SECURITIES AND EXCHANGE COMMISSION

Washington, D.C. 20549

 

 

FORM 6-K

 

 

REPORT OF FOREIGN PRIVATE ISSUER

PURSUANT TO RULE 13a-16 OR 15d-16

UNDER THE SECURITIES EXCHANGE ACT OF 1934

For the Month of October 2022

Commission File Number: 001-37993

 

 

OBSEVA SA

(Translation of registrant’s name into English)

 

 

Chemin des Aulx, 12

1228 Plan-les-Ouates

Geneva, Switzerland

(Address of principal executive office)

 

 

Indicate by check mark whether the registrant files or will file annual reports under cover of Form 20-F or Form 40-F:  

☒  Form 20-F            ☐  Form 40-F

Indicate by check mark if the registrant is submitting the Form 6-K in paper as permitted by Regulation S-T Rule 101(b)(1):  ☐

Indicate by check mark if the registrant is submitting the Form 6-K in paper as permitted by Regulation S-T Rule 101(b)(7):  ☐

 

 

 


INCORPORATION BY REFERENCE

This Report on Form 6-K shall be deemed to be incorporated by reference into the registration statements on Form F-3, as amended (No. 333-221462, 333-266492, 333-260974 and 333-262820) of ObsEva SA (including any prospectuses forming a part of such registration statements) and the registration statements on Form S-8 (Registration No. 333-216170, 333-231629 and 333-249457 and 333-263234) of ObsEva SA and to be a part thereof from the date on which this report is filed, to the extent not superseded by documents or reports subsequently filed or furnished.

EXPLANATORY NOTE

On October 26, 2022, ObsEva SA (the “Company”) entered into an amendment and forbearance extension agreement (the “Amendment”) with certain funds and accounts managed by JGB Management, Inc. (“JGB”), in relation to the Company’s amended and restated securities purchase agreement (the “Securities Purchase Agreement”), deemed dated as of October 12, 2021, that certain Senior Secured Convertible Note due October 12, 2024, in the aggregate original principal amount of $31,496,063 (the “First Tranche Note”), and that certain Senior Secured Convertible Note due January 28, 2025, in the aggregate original principal amount of $10,500,000 (the “Second Tranche Note” and together with the First Tranche Note, the “Outstanding Notes”, and together with the Securities Purchase Agreement and ancillary agreements thereto, the “Transaction Agreements”), with JGB. The Company previously entered into an amendment and forbearance agreement with JGB on July 31, 2022 in connection with the Company’s previously announced application to the courts of competent jurisdiction of the Swiss canton of Geneva for a preliminary moratorium that resulted, and/or may result, in certain events of default under the Outstanding Notes (the “Events of Default”).
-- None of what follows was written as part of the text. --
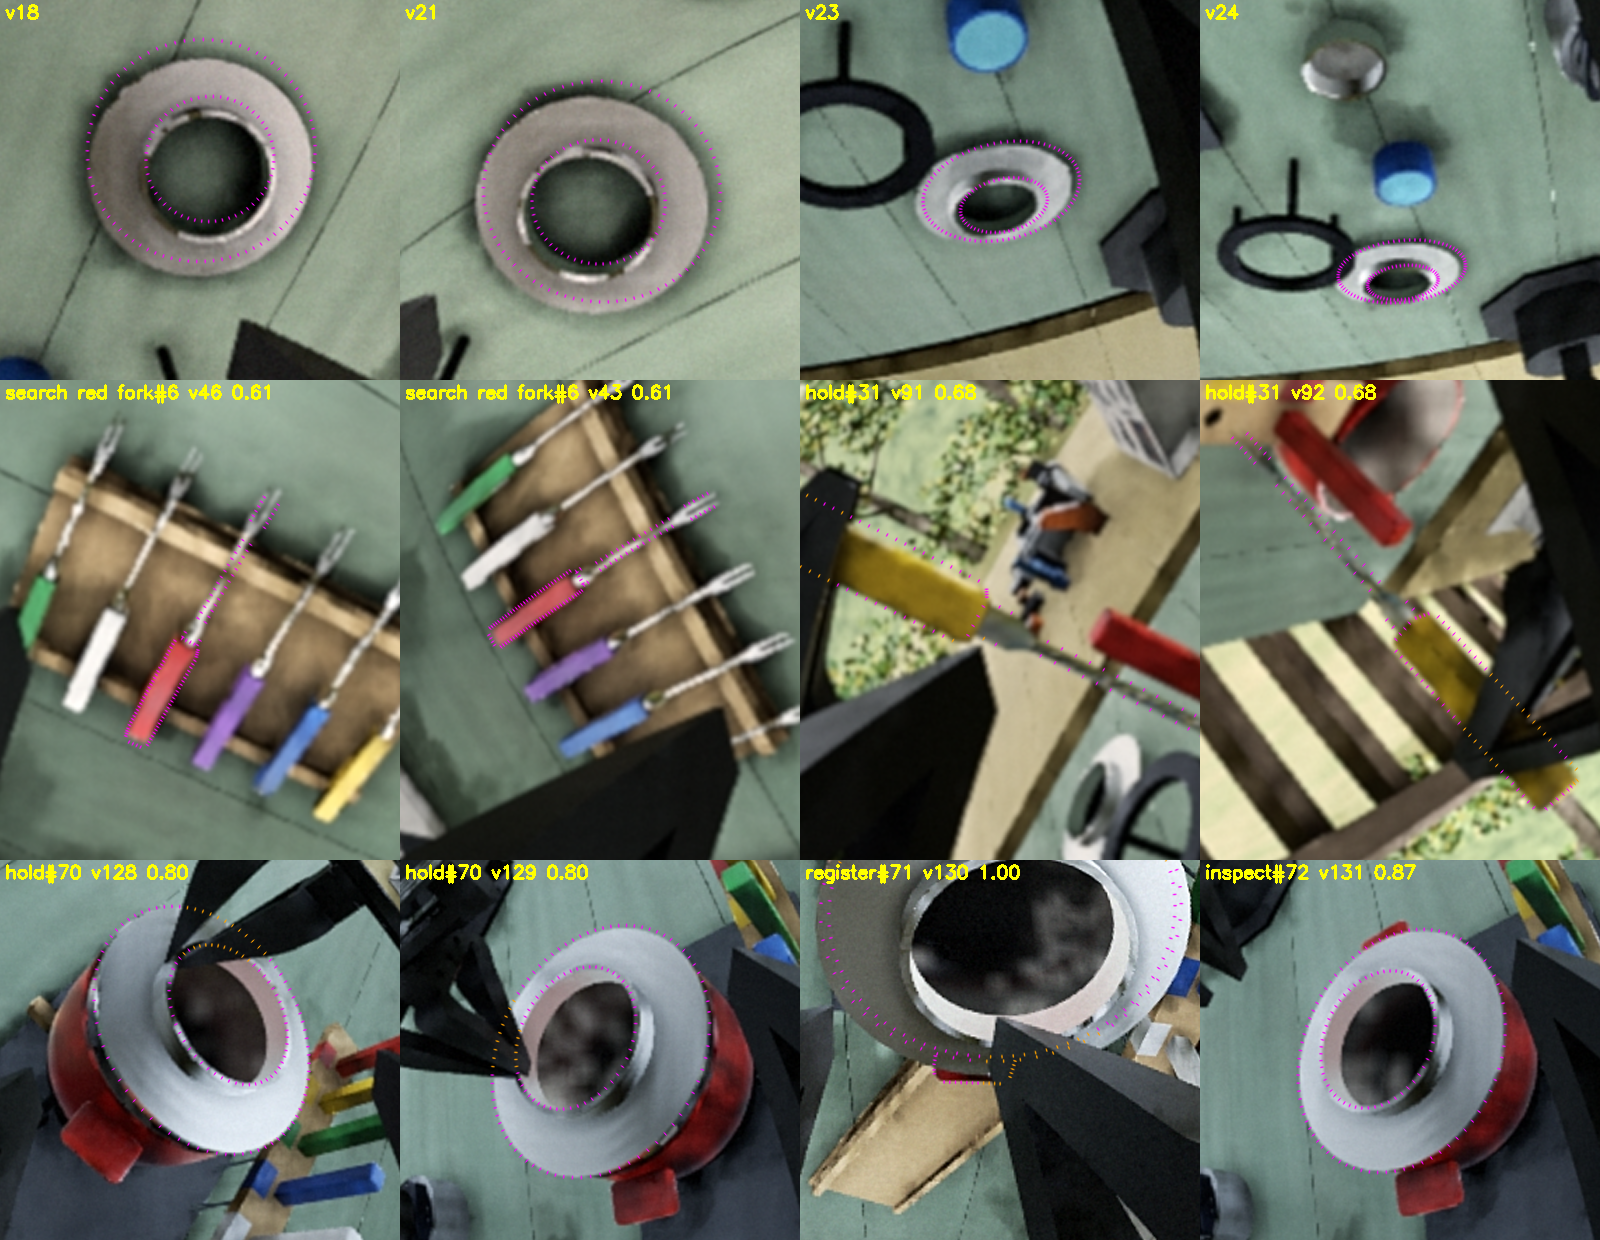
Pursuant to the Amendment, JGB has agreed to refrain and forebear from exercising or pursuing any rights or remedies under the Transaction Agreements with respect to the Events of Default until the earlier to occur of (i) December 1, 2022, (ii) the occurrence of any event of default under the Transaction Agreements (other than the Events of Default), and (iii) the date upon which a preliminary moratorium has been granted by the courts of competent jurisdiction of the Swiss canton of Geneva. In exchange for the forbearance on exercising such rights and remedies, (i) the conversion price for $1,500,000 of outstanding principal amount of the Outstanding Notes was adjusted to a conversion price of $0.19 per share (subject to adjustment as provided in the Outstanding Notes), and (ii) an aggregate of $500,000 of outstanding principal and all accrued and unpaid interest on the Outstanding Notes through and including October 31, 2022 was converted at the new conversion price of $0.19 per share for 2,631,579 shares of the Company’s common stock, resulting in an aggregate outstanding balance of approximately $6,700,000 under the Outstanding Notes. Except as provided herein and in the Amendment, the terms of the Transaction Agreements remained unchanged.

A copy of the Amendment is attached as Exhibit 99.2 hereto, and is incorporated herein by reference. The foregoing description of the Amendment does not purport to be complete and is qualified in its entirety by reference to such exhibit.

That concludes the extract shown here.